Başbakan Yardımcısı Veysi Kaynak, “Darbeci şerefsizleri izzetsiz bir şekilde bir elbise dolabında yakalandı. Türkiye’nin devlet mekanizmasındaki anormallikleri gidermek için bir olağanüstü hal kararı alındı'' dedi.
Havayoluyla Kahramanmaraş’a gelen Başbakan Yardımcısı Veysi Kaynak, özel bir restoranda basın mensuplarına darbe kalkışması sonrası yaşanan gelişmelerle ilgili değerlendirmelerde bulundu.
Tabanın ibadet, ortasının ticaret, üstünün ihanet içerisinde olan mücadelenin sürdüğünün aldığını çizen Kaynak, “Bizim iktidarımızı, bizim Cumhurbaşkanımızı, bizim hükümetlerimizi diktatörlükle suçlayanların gözleri önünde özgür basın müthiş bir iş yaptı. Bütün hadiseyi milletimizin gözünün önüne getirdi. 17-25 Aralık’tan itibaren Cumhurbaşkanımız bunun tabanın ibadet, ortasının ticaret, üstünün ihanet içerisinde olduğunu hep ifade etmiştir.
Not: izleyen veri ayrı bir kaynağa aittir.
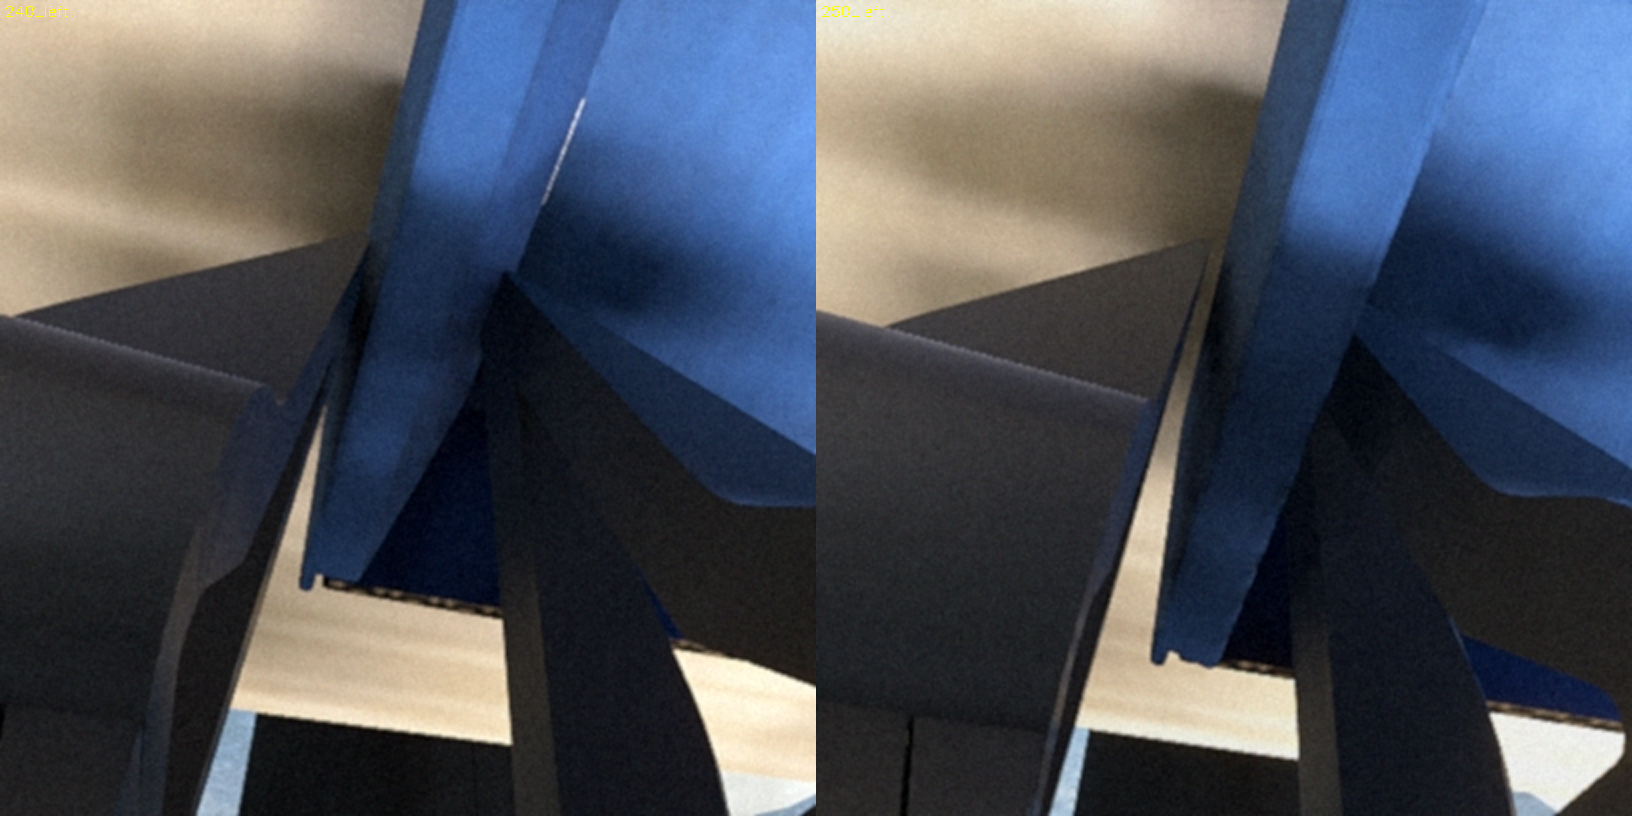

Öyle bir teşkilat düşünün ki, bir astsubay rütbeli şahıs bir generale talimat veriyor. Bu sapık bir ideolojinin ülkeyi ne hale getireceğinin en açık ispatı oldu. Öyle emirler talimatlar aldılar ki, onların beyinleri kendi inancının gerektirdiği iş gibi yukardan gelen bu saçma emirleri gözlerini kırpmadan uyguladılar'' dedi.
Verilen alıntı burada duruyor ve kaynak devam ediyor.